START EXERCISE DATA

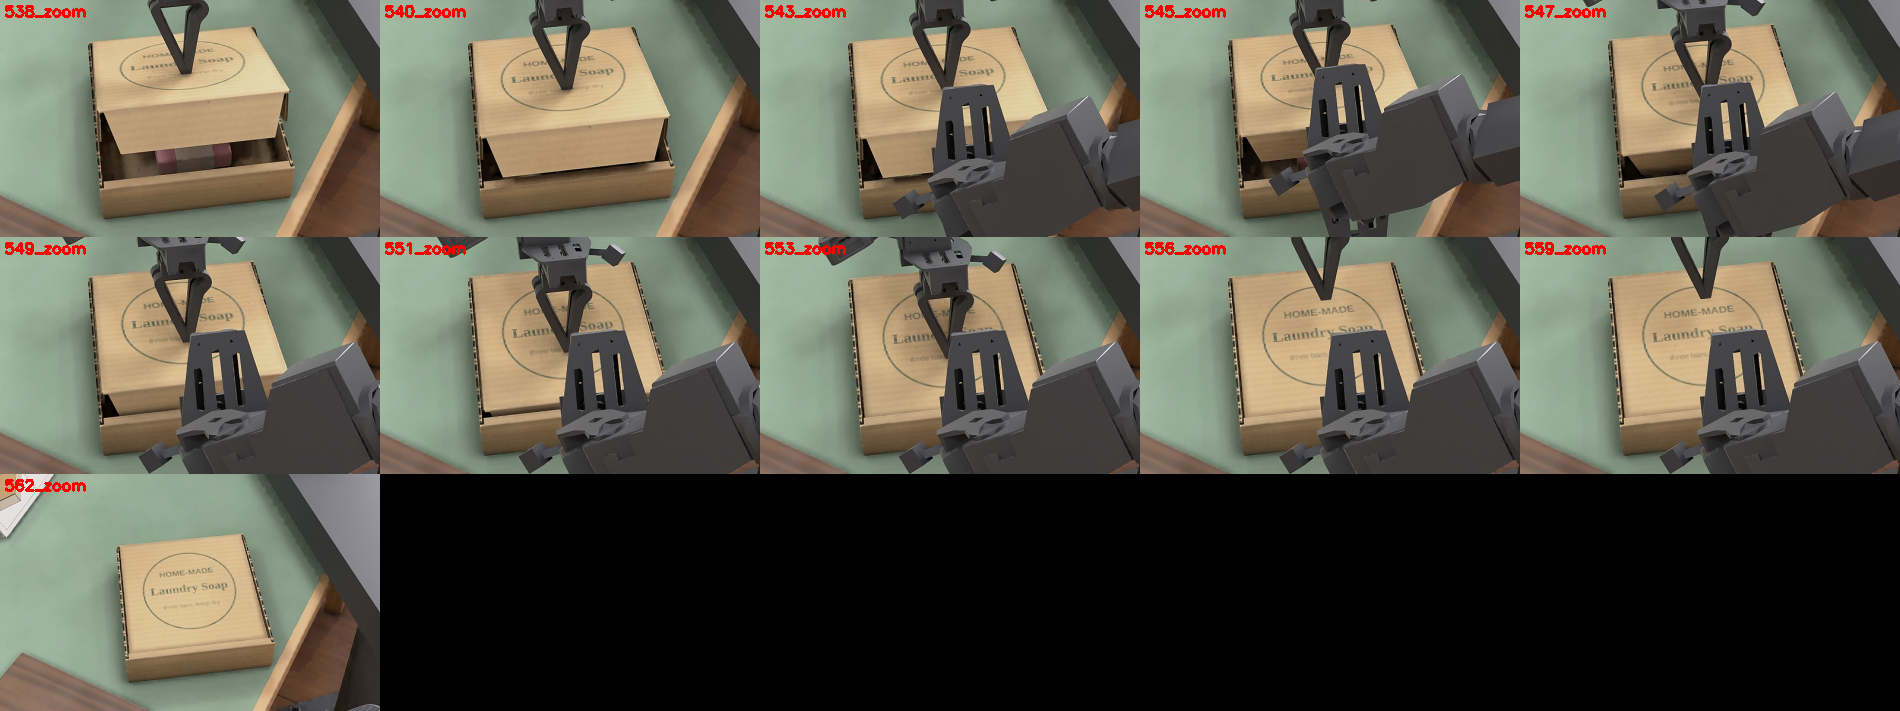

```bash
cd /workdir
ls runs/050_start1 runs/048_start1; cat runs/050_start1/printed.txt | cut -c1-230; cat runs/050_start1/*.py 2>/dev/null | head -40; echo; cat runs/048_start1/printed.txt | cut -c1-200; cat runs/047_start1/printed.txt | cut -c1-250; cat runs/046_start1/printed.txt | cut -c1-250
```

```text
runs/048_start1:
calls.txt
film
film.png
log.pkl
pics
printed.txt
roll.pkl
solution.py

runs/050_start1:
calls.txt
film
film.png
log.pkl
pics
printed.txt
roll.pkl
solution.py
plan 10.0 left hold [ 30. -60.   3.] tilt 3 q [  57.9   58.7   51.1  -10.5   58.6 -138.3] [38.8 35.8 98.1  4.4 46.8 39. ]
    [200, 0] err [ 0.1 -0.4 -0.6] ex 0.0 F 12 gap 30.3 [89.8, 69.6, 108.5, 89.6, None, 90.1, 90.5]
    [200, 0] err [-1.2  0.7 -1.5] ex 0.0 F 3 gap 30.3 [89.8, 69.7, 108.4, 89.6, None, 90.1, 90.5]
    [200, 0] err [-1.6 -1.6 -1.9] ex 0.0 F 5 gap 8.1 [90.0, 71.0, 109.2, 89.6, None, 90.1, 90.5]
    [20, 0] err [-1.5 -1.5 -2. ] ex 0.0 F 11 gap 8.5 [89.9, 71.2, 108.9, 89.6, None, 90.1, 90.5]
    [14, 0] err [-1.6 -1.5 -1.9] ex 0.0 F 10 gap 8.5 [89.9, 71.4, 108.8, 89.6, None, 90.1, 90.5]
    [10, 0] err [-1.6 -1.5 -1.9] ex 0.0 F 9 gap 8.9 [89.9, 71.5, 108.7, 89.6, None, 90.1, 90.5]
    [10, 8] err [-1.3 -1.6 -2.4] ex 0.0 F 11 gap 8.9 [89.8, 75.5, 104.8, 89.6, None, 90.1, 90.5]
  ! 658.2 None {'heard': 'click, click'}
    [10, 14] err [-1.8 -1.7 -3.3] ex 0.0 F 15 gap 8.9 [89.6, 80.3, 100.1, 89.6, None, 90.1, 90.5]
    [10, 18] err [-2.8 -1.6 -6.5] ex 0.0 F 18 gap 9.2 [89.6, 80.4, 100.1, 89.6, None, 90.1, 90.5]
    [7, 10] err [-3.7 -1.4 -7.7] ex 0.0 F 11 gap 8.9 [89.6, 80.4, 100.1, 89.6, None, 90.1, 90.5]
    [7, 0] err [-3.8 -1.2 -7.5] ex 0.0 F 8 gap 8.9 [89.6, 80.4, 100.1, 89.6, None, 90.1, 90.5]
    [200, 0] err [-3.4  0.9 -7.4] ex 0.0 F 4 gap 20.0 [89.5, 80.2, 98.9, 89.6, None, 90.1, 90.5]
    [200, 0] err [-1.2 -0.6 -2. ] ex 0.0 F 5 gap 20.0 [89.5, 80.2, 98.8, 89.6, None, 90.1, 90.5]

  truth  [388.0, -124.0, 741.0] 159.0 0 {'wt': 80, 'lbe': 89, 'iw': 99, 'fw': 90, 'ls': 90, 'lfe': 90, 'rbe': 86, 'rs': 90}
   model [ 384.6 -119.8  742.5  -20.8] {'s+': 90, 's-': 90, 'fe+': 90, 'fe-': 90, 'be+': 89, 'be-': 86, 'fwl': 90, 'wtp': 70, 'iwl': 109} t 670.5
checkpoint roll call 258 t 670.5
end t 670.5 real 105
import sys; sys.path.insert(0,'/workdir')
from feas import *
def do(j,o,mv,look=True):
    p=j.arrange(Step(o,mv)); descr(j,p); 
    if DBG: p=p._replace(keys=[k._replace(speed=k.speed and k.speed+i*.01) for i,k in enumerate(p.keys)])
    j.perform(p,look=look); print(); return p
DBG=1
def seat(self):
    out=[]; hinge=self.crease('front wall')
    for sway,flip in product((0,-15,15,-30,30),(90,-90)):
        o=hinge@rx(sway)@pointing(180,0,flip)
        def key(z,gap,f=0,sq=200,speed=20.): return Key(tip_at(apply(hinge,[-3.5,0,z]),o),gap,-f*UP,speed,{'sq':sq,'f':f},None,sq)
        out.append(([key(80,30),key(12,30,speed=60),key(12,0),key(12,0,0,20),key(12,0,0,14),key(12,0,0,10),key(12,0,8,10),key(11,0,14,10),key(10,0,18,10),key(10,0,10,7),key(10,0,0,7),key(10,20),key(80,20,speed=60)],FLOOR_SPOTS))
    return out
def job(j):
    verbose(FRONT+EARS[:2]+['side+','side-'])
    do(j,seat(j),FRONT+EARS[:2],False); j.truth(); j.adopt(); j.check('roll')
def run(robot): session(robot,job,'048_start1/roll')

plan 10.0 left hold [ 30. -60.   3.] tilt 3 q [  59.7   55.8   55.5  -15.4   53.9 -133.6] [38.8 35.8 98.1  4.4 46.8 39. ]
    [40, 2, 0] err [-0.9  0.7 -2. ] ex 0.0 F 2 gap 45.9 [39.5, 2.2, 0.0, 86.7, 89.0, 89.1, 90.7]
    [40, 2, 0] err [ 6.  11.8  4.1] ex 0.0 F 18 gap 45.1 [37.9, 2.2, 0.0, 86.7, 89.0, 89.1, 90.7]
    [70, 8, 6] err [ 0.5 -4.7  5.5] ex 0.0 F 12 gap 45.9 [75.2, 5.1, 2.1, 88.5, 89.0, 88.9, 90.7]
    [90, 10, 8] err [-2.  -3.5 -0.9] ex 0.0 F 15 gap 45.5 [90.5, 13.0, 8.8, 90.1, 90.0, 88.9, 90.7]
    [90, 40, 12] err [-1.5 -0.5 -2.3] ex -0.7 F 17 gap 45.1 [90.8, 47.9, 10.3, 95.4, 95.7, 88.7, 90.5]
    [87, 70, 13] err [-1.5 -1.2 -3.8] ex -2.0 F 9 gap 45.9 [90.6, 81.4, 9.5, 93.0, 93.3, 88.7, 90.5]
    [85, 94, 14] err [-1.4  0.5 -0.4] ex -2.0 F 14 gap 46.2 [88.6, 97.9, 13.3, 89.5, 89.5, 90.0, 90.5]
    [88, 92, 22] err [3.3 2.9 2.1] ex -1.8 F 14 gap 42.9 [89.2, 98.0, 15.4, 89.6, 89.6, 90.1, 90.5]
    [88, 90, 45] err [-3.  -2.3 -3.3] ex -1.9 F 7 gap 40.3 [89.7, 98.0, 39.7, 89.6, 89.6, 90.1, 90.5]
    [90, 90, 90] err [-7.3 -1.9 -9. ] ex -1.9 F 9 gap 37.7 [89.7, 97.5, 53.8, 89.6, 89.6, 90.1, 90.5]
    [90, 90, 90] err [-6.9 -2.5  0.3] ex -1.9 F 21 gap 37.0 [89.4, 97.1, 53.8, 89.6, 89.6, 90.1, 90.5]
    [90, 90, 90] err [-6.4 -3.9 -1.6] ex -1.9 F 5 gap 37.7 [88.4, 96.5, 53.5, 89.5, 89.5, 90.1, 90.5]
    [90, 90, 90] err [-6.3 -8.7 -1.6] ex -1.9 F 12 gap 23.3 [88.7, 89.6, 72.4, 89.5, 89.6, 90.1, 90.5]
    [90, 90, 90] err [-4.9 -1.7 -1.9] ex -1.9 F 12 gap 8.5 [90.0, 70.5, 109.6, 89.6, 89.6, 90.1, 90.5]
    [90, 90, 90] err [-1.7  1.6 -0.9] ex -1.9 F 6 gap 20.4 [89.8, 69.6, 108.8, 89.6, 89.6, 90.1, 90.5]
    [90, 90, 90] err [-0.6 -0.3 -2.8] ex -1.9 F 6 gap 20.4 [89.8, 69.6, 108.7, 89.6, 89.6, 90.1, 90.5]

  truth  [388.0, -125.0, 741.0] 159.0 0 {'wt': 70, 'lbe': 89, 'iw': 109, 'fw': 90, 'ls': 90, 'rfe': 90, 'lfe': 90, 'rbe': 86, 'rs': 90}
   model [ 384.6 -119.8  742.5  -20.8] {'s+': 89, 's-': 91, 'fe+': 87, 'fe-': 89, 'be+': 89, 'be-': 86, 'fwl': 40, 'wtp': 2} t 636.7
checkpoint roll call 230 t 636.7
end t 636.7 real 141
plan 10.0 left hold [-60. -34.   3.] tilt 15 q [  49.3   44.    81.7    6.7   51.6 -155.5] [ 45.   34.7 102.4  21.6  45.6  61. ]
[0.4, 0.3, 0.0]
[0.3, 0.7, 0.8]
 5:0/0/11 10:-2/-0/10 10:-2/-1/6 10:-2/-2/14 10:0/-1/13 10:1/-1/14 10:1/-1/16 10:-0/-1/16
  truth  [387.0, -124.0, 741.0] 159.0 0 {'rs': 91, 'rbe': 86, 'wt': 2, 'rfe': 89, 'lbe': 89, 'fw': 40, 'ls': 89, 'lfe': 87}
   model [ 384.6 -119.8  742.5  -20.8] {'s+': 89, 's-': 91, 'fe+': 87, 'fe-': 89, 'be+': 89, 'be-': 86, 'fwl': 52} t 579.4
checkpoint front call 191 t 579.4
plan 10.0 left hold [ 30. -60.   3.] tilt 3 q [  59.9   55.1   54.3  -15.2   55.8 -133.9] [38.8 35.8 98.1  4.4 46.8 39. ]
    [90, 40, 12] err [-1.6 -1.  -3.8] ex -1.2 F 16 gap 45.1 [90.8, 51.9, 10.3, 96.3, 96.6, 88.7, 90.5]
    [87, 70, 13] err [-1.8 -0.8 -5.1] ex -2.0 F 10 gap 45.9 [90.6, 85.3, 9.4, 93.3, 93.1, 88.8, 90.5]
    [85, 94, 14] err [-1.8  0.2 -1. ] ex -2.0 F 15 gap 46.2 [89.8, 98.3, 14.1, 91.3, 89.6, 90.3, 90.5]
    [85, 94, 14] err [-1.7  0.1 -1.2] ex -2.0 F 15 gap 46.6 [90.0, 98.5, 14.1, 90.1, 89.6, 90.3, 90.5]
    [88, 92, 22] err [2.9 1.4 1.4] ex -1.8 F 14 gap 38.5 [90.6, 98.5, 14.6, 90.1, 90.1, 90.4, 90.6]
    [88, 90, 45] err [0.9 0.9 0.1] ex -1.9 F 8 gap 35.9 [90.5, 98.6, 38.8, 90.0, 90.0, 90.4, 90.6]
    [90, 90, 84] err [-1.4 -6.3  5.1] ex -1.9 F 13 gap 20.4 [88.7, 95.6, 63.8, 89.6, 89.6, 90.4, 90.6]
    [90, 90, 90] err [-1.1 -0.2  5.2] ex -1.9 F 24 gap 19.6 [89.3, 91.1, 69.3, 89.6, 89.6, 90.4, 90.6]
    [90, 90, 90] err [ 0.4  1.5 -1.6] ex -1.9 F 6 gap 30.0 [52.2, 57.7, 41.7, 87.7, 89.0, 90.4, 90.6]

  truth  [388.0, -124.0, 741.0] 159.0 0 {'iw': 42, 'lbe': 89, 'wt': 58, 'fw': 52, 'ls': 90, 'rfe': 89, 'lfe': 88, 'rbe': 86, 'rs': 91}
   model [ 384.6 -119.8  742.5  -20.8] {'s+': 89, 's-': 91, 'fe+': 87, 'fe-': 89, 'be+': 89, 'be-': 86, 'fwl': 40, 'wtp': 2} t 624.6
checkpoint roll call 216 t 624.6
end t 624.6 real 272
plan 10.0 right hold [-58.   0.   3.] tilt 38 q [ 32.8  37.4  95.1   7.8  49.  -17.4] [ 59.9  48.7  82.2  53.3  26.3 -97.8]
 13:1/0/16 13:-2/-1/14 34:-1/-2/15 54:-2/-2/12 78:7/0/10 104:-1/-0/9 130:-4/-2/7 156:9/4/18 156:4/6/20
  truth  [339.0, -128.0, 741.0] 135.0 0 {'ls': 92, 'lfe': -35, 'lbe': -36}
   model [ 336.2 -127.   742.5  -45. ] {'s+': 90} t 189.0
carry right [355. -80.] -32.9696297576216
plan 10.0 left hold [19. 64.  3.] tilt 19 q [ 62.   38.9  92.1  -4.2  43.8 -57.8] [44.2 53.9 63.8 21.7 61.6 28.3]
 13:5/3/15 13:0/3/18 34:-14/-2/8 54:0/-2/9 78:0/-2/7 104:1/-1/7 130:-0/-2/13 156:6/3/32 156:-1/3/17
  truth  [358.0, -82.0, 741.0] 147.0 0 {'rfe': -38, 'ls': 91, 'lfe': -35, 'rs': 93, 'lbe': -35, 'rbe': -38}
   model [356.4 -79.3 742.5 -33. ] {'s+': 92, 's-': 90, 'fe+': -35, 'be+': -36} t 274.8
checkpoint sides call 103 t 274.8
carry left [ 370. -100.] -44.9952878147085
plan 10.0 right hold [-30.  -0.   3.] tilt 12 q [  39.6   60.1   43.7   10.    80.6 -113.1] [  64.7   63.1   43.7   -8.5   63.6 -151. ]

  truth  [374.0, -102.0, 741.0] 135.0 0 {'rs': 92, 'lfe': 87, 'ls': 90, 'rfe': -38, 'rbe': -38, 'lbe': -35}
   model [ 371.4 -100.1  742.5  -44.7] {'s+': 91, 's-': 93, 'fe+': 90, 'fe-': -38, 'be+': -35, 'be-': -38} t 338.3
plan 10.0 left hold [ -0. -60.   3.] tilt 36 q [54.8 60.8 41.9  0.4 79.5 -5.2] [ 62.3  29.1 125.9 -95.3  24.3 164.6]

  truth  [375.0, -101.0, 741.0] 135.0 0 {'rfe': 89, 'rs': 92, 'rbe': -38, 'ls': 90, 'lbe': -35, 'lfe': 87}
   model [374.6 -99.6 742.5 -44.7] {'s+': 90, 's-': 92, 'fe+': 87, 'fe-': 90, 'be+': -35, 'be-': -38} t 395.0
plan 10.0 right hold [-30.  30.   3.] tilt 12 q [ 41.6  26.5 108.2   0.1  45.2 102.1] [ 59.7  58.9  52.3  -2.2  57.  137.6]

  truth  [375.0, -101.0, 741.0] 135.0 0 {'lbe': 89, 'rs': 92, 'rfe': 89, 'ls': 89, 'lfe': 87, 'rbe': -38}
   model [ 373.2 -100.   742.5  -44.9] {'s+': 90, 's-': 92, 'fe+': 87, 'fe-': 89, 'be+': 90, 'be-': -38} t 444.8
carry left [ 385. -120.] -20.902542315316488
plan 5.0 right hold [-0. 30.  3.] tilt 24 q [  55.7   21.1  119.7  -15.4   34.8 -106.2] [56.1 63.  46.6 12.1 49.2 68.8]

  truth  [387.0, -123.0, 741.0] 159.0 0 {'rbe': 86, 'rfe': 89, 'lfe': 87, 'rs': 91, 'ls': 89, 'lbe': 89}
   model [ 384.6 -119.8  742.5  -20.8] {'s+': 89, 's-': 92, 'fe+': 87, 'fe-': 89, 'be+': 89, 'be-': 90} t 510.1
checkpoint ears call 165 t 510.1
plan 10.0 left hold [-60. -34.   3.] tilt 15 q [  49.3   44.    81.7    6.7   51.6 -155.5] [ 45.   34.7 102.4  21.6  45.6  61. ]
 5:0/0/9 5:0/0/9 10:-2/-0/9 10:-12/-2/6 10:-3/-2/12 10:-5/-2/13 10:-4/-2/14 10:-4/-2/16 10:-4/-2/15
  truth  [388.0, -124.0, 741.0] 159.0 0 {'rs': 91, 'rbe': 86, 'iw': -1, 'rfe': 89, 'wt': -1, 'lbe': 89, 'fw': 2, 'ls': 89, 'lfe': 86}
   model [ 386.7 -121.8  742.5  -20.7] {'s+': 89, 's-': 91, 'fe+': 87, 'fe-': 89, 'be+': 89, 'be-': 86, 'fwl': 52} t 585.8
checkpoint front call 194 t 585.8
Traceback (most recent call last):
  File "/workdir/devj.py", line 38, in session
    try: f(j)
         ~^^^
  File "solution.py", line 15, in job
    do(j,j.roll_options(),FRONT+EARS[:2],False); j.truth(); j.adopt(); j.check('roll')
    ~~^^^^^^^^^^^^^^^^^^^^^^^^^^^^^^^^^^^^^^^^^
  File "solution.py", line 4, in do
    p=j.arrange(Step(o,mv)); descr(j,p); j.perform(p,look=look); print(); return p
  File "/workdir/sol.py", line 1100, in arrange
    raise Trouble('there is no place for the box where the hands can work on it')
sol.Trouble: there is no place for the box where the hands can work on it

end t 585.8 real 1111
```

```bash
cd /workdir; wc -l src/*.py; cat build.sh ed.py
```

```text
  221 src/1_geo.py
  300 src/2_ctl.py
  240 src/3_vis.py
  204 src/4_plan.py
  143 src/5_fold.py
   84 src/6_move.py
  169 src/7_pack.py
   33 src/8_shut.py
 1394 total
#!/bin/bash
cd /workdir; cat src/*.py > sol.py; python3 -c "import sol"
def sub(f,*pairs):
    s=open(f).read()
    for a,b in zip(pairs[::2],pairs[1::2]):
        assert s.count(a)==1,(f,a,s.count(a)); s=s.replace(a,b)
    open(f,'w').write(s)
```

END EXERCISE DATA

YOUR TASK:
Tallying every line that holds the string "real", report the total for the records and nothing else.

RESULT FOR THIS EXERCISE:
4